La Russie assure actuellement 16 % de la production mondiale de blé et 13 % de la production d’engrais. Les pays africains, qui subissent déjà les répercussions du Covid-19, s’imaginent mal se priver de liens commerciaux, quels qu’ils soient.

Par ailleurs, l’impression d’une certaine indifférence de la part de l’Ouest pendant la pandémie a éloigné bon nombre de pays africains de leurs alliés traditionnels en Europe et aux États-Unis.

Quatrièmement, certains pays d’Afrique voient dans ce conflit une guerre par procuration entre les États-Unis et la Russie, une réminiscence de la guerre froide, et ne souhaitent pas y être mêlés.

La guerre froide a eu de très lourdes répercussions sur certains pays africains, à une époque où la plupart d’entre eux accédaient à l’indépendance et devaient choisir un des deux blocs. Plusieurs guerres civiles se sont ensuivies et certains d’entre eux jugent dès lors plus judicieux de rester neutres à ce stade.

C’est d’ailleurs la ligne choisie par la Chine, allié de premier plan de plusieurs pays d’Afrique.

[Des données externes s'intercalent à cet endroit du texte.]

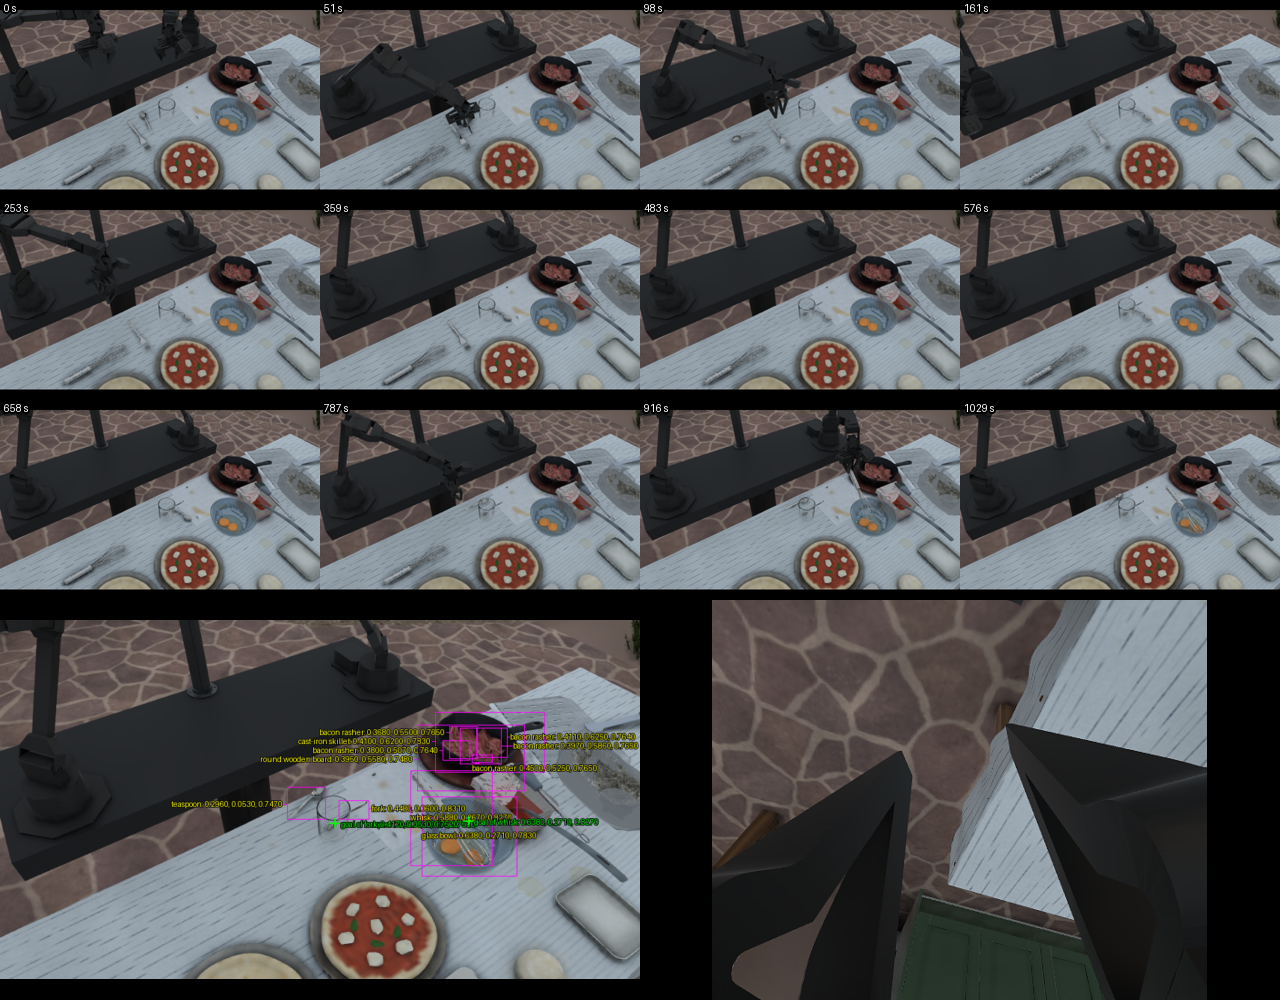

Enfin, certains États africains commencent à avoir l’impression que leurs alliés traditionnels à l’Ouest ne se préoccupent que de leurs propres économies et de leurs propres habitants et ne leur viendraient en aide que si c’est dans leur intérêt ou si cela s’inscrit dans leur logique libérale.

Par exemple, depuis que les sanctions à l’encontre de la Russie ont commencé à faire grimper les prix des matières premières, les États-Unis se sont rabattus sur le Venezuela tandis que le Royaume-Uni se tournait vers l’Arabie Saoudite pour lui demander d’augmenter sa production de pétrole et alléger ainsi la note pour les Britanniques.

Nul n’a fait mention des répercussions sur les pays africains ni de la manière de porter secours aux économies en difficulté sur le continent. De quoi rappeler le soutien lacunaire de l’Ouest pendant la pandémie. Et confirmer qu’il est préférable de rester neutre ou, dans certains cas, de ne pas se laisser dicter ses choix.